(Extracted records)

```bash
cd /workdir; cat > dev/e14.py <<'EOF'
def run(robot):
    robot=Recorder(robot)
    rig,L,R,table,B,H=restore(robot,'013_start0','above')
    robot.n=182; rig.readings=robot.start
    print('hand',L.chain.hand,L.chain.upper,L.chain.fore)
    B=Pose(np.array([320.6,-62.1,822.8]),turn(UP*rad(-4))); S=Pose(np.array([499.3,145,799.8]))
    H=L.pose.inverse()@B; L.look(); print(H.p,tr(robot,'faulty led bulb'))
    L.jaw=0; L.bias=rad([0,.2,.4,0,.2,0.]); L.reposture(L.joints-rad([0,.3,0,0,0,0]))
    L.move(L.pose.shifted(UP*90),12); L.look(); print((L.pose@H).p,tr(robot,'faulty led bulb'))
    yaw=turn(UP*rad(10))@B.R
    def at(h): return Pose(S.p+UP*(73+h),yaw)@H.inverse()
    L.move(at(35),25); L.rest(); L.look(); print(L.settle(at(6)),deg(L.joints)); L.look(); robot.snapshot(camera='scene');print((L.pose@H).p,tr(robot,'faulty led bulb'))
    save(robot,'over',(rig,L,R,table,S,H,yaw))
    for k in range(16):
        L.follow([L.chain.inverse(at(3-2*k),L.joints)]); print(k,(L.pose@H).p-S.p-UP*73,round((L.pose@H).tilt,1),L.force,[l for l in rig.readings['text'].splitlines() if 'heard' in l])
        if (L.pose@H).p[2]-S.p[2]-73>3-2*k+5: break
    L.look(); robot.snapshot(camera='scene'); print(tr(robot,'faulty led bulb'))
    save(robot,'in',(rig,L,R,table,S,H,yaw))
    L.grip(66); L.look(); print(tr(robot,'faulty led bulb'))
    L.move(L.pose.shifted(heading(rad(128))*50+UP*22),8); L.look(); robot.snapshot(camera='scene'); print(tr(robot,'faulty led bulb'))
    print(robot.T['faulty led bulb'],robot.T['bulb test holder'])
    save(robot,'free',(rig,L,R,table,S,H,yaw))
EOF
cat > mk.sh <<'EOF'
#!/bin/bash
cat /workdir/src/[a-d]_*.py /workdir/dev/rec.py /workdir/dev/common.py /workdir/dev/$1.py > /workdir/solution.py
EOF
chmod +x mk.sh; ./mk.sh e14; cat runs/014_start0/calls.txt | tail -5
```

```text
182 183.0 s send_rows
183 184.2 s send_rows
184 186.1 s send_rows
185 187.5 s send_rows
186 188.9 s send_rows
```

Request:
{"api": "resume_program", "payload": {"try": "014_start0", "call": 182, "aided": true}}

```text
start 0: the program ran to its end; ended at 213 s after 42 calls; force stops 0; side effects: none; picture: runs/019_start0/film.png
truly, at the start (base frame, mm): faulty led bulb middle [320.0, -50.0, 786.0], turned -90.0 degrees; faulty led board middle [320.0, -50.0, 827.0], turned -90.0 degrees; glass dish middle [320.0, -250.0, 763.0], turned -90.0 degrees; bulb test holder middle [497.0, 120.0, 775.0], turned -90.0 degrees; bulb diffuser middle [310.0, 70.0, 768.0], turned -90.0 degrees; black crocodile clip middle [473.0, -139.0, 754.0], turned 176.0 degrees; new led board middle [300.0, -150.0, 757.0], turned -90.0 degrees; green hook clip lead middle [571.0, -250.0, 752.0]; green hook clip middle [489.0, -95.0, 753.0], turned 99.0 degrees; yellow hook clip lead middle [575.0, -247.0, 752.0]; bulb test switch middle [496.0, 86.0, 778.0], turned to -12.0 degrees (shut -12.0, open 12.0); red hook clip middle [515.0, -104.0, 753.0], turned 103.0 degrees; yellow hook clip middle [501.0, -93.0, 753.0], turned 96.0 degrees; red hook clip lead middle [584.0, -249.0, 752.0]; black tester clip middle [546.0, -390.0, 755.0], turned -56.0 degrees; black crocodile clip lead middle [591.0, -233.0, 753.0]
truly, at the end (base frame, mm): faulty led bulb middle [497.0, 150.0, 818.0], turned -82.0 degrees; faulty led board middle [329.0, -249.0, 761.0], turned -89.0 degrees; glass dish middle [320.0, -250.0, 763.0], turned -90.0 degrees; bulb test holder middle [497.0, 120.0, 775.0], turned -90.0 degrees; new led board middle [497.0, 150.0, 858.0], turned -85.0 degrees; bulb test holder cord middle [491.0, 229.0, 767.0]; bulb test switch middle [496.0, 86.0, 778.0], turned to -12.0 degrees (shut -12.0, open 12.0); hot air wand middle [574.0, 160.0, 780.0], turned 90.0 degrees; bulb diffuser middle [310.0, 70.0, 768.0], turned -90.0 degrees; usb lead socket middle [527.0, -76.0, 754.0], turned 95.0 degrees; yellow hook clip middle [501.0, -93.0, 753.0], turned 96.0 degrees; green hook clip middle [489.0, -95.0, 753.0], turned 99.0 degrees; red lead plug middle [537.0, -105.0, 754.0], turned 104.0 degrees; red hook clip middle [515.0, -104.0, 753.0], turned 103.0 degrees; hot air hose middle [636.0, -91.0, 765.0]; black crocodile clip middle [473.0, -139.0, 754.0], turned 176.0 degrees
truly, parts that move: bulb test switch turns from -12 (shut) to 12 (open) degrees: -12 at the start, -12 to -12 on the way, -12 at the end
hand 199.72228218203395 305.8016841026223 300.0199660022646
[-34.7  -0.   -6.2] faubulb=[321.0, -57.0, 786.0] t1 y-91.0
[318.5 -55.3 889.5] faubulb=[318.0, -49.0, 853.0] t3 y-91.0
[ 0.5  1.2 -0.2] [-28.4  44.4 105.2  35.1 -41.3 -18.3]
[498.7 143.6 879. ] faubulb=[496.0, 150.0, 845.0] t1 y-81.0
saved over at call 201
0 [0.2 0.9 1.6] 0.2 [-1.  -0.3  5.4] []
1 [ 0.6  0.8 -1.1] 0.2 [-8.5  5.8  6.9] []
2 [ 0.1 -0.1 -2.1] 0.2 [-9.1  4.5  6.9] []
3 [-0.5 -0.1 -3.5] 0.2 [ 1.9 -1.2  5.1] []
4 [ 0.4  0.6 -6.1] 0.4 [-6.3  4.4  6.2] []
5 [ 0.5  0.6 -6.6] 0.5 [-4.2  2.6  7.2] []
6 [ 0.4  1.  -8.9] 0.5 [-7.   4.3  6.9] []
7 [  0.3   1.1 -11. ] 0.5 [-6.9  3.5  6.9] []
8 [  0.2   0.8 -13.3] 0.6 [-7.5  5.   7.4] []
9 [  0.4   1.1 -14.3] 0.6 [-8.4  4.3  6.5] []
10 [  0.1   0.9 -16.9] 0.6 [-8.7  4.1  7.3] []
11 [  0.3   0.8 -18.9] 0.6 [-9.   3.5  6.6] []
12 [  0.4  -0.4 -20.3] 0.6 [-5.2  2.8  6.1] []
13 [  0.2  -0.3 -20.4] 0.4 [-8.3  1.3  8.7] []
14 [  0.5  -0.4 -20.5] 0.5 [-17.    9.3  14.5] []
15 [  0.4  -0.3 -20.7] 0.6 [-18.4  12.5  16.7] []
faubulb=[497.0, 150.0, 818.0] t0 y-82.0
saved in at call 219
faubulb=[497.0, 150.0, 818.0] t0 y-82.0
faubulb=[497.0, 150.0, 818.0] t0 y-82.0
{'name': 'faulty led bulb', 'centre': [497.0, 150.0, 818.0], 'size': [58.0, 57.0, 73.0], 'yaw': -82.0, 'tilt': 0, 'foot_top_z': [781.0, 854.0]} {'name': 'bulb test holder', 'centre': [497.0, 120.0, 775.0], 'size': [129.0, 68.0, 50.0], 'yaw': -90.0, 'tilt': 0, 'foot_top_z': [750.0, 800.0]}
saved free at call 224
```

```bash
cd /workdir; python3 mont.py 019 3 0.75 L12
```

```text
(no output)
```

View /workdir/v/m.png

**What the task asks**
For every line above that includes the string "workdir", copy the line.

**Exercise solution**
cd /workdir; cat > dev/e14.py <<'EOF'
cat /workdir/src/[a-d]_*.py /workdir/dev/rec.py /workdir/dev/common.py /workdir/dev/$1.py > /workdir/solution.py
cd /workdir; python3 mont.py 019 3 0.75 L12
View /workdir/v/m.png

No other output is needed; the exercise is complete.